Por primera vez el sol se asomó algo incómodo. Avergonzado de su propia naturaleza, buscó con torpeza ocultar sus viejos rayos. No quiso ser el responsable de evidenciar el vacío.

Por primera vez la jauría amaneció desorientada. Esta mañana su líder se permitió faltar al banquete y decidió tomarse una licencia, la primera en toda su vida.

Por su parte, la casa siente miedo; y también esto sucede por primera vez. La descubrí incrédula buscando la apuesta figura de su guardián. Lo hacía con nerviosismo revolviendo sus propios rincones.

Confundido, me dejé llevar por un impulso primitivo. Todavía animoso tomé un viejo palo seco a modo de prueba e improvisadamente comencé a blandirlo con una extraordinaria destreza.

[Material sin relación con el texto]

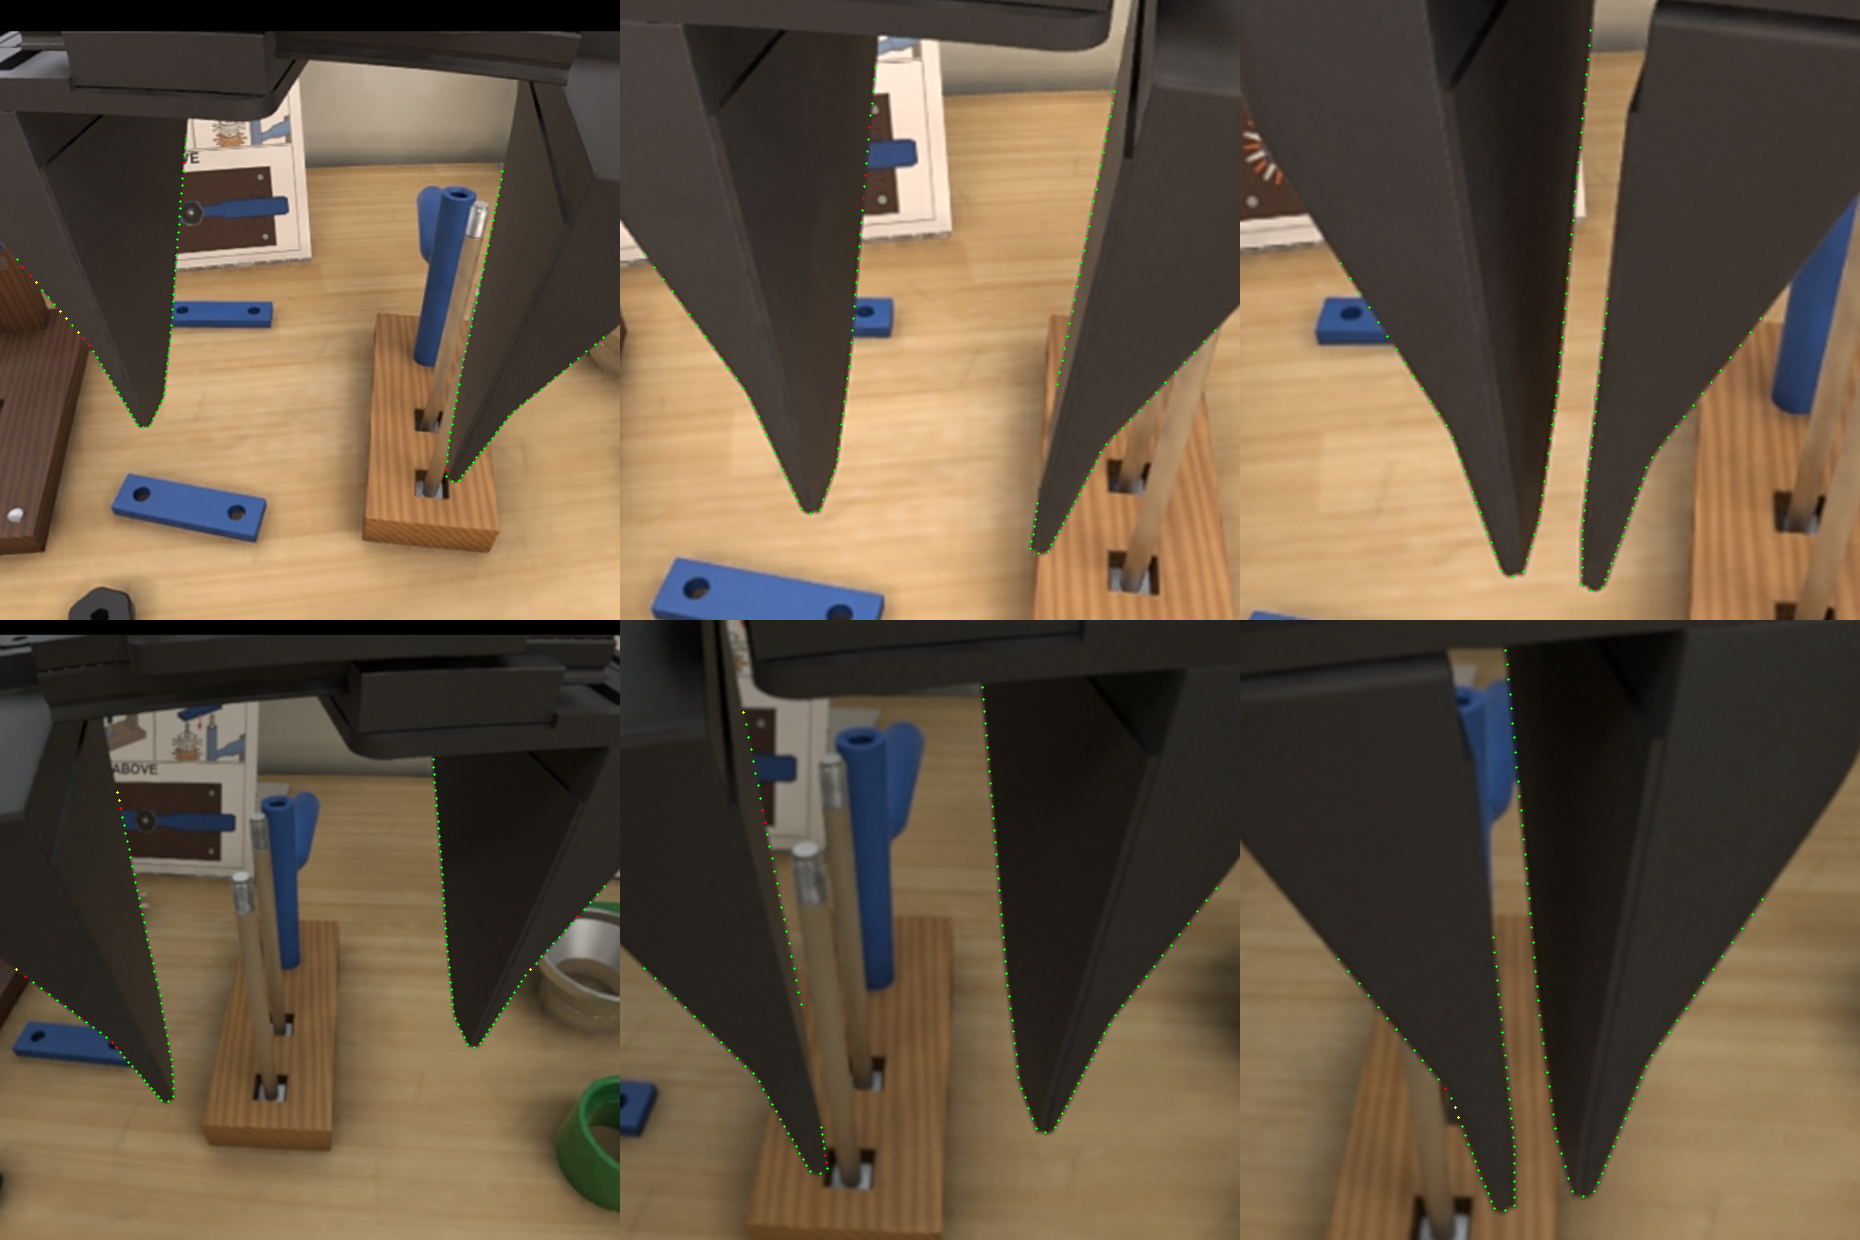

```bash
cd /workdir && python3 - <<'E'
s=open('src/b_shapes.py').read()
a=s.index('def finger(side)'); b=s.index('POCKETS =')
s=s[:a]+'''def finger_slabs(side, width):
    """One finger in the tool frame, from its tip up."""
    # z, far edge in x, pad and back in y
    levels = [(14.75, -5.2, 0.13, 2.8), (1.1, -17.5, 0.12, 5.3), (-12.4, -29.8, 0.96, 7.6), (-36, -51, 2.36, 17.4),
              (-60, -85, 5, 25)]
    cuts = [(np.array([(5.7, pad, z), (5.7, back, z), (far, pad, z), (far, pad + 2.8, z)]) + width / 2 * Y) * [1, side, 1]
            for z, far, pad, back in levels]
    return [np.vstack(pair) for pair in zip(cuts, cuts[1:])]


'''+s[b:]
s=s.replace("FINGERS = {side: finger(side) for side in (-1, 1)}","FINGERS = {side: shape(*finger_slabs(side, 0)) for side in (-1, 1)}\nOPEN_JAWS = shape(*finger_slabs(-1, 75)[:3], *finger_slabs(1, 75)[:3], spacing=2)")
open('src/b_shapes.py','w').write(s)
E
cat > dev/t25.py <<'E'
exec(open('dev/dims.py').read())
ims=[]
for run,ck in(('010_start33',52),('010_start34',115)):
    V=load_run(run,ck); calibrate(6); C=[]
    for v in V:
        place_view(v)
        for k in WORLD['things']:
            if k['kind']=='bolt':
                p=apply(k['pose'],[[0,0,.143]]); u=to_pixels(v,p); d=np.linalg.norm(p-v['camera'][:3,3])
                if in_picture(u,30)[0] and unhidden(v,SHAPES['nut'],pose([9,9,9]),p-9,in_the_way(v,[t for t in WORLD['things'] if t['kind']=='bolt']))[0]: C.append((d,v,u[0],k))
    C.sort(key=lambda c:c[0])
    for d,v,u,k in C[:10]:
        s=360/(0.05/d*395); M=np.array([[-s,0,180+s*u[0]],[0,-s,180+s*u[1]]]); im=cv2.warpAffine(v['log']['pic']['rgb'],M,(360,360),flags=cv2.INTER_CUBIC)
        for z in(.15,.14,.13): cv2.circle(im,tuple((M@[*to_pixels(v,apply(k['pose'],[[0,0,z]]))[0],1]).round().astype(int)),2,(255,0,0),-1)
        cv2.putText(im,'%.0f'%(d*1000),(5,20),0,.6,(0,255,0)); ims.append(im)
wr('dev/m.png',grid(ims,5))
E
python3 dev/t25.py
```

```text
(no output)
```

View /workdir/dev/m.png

La misma que me brindaron los años, la que no me serviría más.

Inmóvil observé a mi alrededor buscando una respuesta, cuidando el más mínimo de mis movimientos para no alterar mi contexto inmediato.

Fue entonces, cuando aguzando el oído a la espera del más elegante de todos los trotes conocidos, encontré lo que buscaba. Un silencio ensordecedor penetró mis tímpanos sin consideración.

Mis manos dejaron caer el palo seco, el cual llegó con fastidio al suelo acompañado por una amable lágrima que tuvo la delicadeza de no dejarlo solo. La prueba había finalizado, y yo ya lo había comprendido. A mi también me sucedía algo por primera vez: Hoy nadie jugará conmigo.